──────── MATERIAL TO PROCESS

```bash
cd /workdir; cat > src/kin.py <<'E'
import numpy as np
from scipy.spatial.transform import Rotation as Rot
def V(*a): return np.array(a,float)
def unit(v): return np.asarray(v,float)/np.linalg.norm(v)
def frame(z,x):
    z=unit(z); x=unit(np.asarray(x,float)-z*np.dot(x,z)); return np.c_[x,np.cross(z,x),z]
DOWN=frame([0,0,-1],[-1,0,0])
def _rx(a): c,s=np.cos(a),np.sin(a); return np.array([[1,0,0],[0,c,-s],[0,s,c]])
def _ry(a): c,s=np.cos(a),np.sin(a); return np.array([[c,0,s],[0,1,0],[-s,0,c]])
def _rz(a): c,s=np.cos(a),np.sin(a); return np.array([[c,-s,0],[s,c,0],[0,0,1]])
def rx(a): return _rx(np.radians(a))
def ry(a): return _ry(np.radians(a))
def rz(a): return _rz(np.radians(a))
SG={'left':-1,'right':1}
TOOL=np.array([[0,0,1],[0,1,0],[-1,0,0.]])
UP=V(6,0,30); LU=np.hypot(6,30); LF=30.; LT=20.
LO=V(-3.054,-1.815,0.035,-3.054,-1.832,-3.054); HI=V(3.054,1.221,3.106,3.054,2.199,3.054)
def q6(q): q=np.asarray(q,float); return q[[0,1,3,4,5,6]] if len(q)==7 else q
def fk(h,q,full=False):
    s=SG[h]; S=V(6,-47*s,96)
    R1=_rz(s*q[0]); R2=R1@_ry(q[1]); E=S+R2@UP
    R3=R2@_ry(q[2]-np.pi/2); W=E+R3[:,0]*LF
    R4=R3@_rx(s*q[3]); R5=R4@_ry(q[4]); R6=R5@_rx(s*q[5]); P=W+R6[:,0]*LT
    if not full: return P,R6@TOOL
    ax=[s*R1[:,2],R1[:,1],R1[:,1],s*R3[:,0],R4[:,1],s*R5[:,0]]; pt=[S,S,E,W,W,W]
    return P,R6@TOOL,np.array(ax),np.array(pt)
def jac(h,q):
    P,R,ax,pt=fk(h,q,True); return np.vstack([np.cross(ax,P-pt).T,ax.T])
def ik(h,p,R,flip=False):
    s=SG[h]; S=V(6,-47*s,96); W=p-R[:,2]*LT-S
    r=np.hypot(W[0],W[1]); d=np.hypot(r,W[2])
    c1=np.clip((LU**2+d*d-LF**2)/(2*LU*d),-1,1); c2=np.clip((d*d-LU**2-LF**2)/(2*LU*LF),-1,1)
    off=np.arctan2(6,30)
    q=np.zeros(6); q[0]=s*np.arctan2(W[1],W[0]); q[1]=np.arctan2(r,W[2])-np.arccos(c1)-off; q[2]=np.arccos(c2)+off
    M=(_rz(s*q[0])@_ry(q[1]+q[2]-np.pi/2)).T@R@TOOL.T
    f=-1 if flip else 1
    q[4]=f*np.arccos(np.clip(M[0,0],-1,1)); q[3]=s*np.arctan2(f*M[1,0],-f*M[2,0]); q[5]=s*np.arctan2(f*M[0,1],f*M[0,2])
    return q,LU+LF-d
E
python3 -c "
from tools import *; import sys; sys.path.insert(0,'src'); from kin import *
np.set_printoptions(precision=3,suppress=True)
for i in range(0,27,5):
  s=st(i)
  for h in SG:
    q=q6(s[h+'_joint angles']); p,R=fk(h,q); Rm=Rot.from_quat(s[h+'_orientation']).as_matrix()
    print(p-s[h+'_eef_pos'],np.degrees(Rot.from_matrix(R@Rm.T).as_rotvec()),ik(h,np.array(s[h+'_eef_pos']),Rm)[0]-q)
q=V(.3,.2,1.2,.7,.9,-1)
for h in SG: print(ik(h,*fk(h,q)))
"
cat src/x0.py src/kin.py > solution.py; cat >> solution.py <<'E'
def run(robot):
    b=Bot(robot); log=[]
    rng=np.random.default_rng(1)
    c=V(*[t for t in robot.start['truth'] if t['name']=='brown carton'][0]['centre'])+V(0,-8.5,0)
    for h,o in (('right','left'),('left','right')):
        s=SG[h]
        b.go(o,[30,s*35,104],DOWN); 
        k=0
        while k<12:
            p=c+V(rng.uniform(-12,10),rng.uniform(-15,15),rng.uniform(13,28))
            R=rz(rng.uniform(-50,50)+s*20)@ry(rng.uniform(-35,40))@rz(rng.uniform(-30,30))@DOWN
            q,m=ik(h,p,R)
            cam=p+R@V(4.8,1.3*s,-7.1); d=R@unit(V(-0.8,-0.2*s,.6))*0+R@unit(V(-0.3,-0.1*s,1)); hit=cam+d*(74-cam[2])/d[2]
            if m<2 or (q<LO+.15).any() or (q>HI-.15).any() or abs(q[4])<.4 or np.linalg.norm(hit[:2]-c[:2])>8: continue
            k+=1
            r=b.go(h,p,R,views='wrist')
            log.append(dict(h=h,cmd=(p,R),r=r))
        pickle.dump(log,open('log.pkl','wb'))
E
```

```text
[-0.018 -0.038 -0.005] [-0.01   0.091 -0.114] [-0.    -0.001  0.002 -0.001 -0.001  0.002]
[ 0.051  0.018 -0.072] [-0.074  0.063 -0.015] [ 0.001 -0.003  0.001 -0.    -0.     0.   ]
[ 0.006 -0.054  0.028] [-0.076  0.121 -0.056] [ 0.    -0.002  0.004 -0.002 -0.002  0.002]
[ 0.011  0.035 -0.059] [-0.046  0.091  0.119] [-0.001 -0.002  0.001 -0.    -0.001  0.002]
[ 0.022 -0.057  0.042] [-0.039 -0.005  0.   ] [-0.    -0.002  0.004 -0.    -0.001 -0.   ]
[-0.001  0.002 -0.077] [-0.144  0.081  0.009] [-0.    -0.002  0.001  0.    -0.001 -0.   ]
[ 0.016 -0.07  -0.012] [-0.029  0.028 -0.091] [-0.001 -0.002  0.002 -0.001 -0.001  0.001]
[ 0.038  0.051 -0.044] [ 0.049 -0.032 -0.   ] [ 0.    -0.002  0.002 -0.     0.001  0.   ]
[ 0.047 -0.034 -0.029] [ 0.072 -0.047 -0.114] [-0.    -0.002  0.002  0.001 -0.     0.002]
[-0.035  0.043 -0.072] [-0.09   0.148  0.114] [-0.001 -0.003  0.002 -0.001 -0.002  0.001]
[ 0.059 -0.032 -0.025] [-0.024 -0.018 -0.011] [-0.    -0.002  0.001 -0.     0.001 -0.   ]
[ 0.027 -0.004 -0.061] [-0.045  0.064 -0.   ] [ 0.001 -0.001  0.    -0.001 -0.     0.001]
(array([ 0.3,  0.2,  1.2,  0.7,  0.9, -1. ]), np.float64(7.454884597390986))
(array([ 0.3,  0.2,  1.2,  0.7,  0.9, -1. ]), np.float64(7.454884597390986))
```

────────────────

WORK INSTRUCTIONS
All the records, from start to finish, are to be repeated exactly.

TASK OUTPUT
```bash
cd /workdir; cat > src/kin.py <<'E'
import numpy as np
from scipy.spatial.transform import Rotation as Rot
def V(*a): return np.array(a,float)
def unit(v): return np.asarray(v,float)/np.linalg.norm(v)
def frame(z,x):
    z=unit(z); x=unit(np.asarray(x,float)-z*np.dot(x,z)); return np.c_[x,np.cross(z,x),z]
DOWN=frame([0,0,-1],[-1,0,0])
def _rx(a): c,s=np.cos(a),np.sin(a); return np.array([[1,0,0],[0,c,-s],[0,s,c]])
def _ry(a): c,s=np.cos(a),np.sin(a); return np.array([[c,0,s],[0,1,0],[-s,0,c]])
def _rz(a): c,s=np.cos(a),np.sin(a); return np.array([[c,-s,0],[s,c,0],[0,0,1]])
def rx(a): return _rx(np.radians(a))
def ry(a): return _ry(np.radians(a))
def rz(a): return _rz(np.radians(a))
SG={'left':-1,'right':1}
TOOL=np.array([[0,0,1],[0,1,0],[-1,0,0.]])
UP=V(6,0,30); LU=np.hypot(6,30); LF=30.; LT=20.
LO=V(-3.054,-1.815,0.035,-3.054,-1.832,-3.054); HI=V(3.054,1.221,3.106,3.054,2.199,3.054)
def q6(q): q=np.asarray(q,float); return q[[0,1,3,4,5,6]] if len(q)==7 else q
def fk(h,q,full=False):
    s=SG[h]; S=V(6,-47*s,96)
    R1=_rz(s*q[0]); R2=R1@_ry(q[1]); E=S+R2@UP
    R3=R2@_ry(q[2]-np.pi/2); W=E+R3[:,0]*LF
    R4=R3@_rx(s*q[3]); R5=R4@_ry(q[4]); R6=R5@_rx(s*q[5]); P=W+R6[:,0]*LT
    if not full: return P,R6@TOOL
    ax=[s*R1[:,2],R1[:,1],R1[:,1],s*R3[:,0],R4[:,1],s*R5[:,0]]; pt=[S,S,E,W,W,W]
    return P,R6@TOOL,np.array(ax),np.array(pt)
def jac(h,q):
    P,R,ax,pt=fk(h,q,True); return np.vstack([np.cross(ax,P-pt).T,ax.T])
def ik(h,p,R,flip=False):
    s=SG[h]; S=V(6,-47*s,96); W=p-R[:,2]*LT-S
    r=np.hypot(W[0],W[1]); d=np.hypot(r,W[2])
    c1=np.clip((LU**2+d*d-LF**2)/(2*LU*d),-1,1); c2=np.clip((d*d-LU**2-LF**2)/(2*LU*LF),-1,1)
    off=np.arctan2(6,30)
    q=np.zeros(6); q[0]=s*np.arctan2(W[1],W[0]); q[1]=np.arctan2(r,W[2])-np.arccos(c1)-off; q[2]=np.arccos(c2)+off
    M=(_rz(s*q[0])@_ry(q[1]+q[2]-np.pi/2)).T@R@TOOL.T
    f=-1 if flip else 1
    q[4]=f*np.arccos(np.clip(M[0,0],-1,1)); q[3]=s*np.arctan2(f*M[1,0],-f*M[2,0]); q[5]=s*np.arctan2(f*M[0,1],f*M[0,2])
    return q,LU+LF-d
E
python3 -c "
from tools import *; import sys; sys.path.insert(0,'src'); from kin import *
np.set_printoptions(precision=3,suppress=True)
for i in range(0,27,5):
  s=st(i)
  for h in SG:
    q=q6(s[h+'_joint angles']); p,R=fk(h,q); Rm=Rot.from_quat(s[h+'_orientation']).as_matrix()
    print(p-s[h+'_eef_pos'],np.degrees(Rot.from_matrix(R@Rm.T).as_rotvec()),ik(h,np.array(s[h+'_eef_pos']),Rm)[0]-q)
q=V(.3,.2,1.2,.7,.9,-1)
for h in SG: print(ik(h,*fk(h,q)))
"
cat src/x0.py src/kin.py > solution.py; cat >> solution.py <<'E'
def run(robot):
    b=Bot(robot); log=[]
    rng=np.random.default_rng(1)
    c=V(*[t for t in robot.start['truth'] if t['name']=='brown carton'][0]['centre'])+V(0,-8.5,0)
    for h,o in (('right','left'),('left','right')):
        s=SG[h]
        b.go(o,[30,s*35,104],DOWN); 
        k=0
        while k<12:
            p=c+V(rng.uniform(-12,10),rng.uniform(-15,15),rng.uniform(13,28))
            R=rz(rng.uniform(-50,50)+s*20)@ry(rng.uniform(-35,40))@rz(rng.uniform(-30,30))@DOWN
            q,m=ik(h,p,R)
            cam=p+R@V(4.8,1.3*s,-7.1); d=R@unit(V(-0.8,-0.2*s,.6))*0+R@unit(V(-0.3,-0.1*s,1)); hit=cam+d*(74-cam[2])/d[2]
            if m<2 or (q<LO+.15).any() or (q>HI-.15).any() or abs(q[4])<.4 or np.linalg.norm(hit[:2]-c[:2])>8: continue
            k+=1
            r=b.go(h,p,R,views='wrist')
            log.append(dict(h=h,cmd=(p,R),r=r))
        pickle.dump(log,open('log.pkl','wb'))
E
```

```text
[-0.018 -0.038 -0.005] [-0.01   0.091 -0.114] [-0.    -0.001  0.002 -0.001 -0.001  0.002]
[ 0.051  0.018 -0.072] [-0.074  0.063 -0.015] [ 0.001 -0.003  0.001 -0.    -0.     0.   ]
[ 0.006 -0.054  0.028] [-0.076  0.121 -0.056] [ 0.    -0.002  0.004 -0.002 -0.002  0.002]
[ 0.011  0.035 -0.059] [-0.046  0.091  0.119] [-0.001 -0.002  0.001 -0.    -0.001  0.002]
[ 0.022 -0.057  0.042] [-0.039 -0.005  0.   ] [-0.    -0.002  0.004 -0.    -0.001 -0.   ]
[-0.001  0.002 -0.077] [-0.144  0.081  0.009] [-0.    -0.002  0.001  0.    -0.001 -0.   ]
[ 0.016 -0.07  -0.012] [-0.029  0.028 -0.091] [-0.001 -0.002  0.002 -0.001 -0.001  0.001]
[ 0.038  0.051 -0.044] [ 0.049 -0.032 -0.   ] [ 0.    -0.002  0.002 -0.     0.001  0.   ]
[ 0.047 -0.034 -0.029] [ 0.072 -0.047 -0.114] [-0.    -0.002  0.002  0.001 -0.     0.002]
[-0.035  0.043 -0.072] [-0.09   0.148  0.114] [-0.001 -0.003  0.002 -0.001 -0.002  0.001]
[ 0.059 -0.032 -0.025] [-0.024 -0.018 -0.011] [-0.    -0.002  0.001 -0.     0.001 -0.   ]
[ 0.027 -0.004 -0.061] [-0.045  0.064 -0.   ] [ 0.001 -0.001  0.    -0.001 -0.     0.001]
(array([ 0.3,  0.2,  1.2,  0.7,  0.9, -1. ]), np.float64(7.454884597390986))
(array([ 0.3,  0.2,  1.2,  0.7,  0.9, -1. ]), np.float64(7.454884597390986))
```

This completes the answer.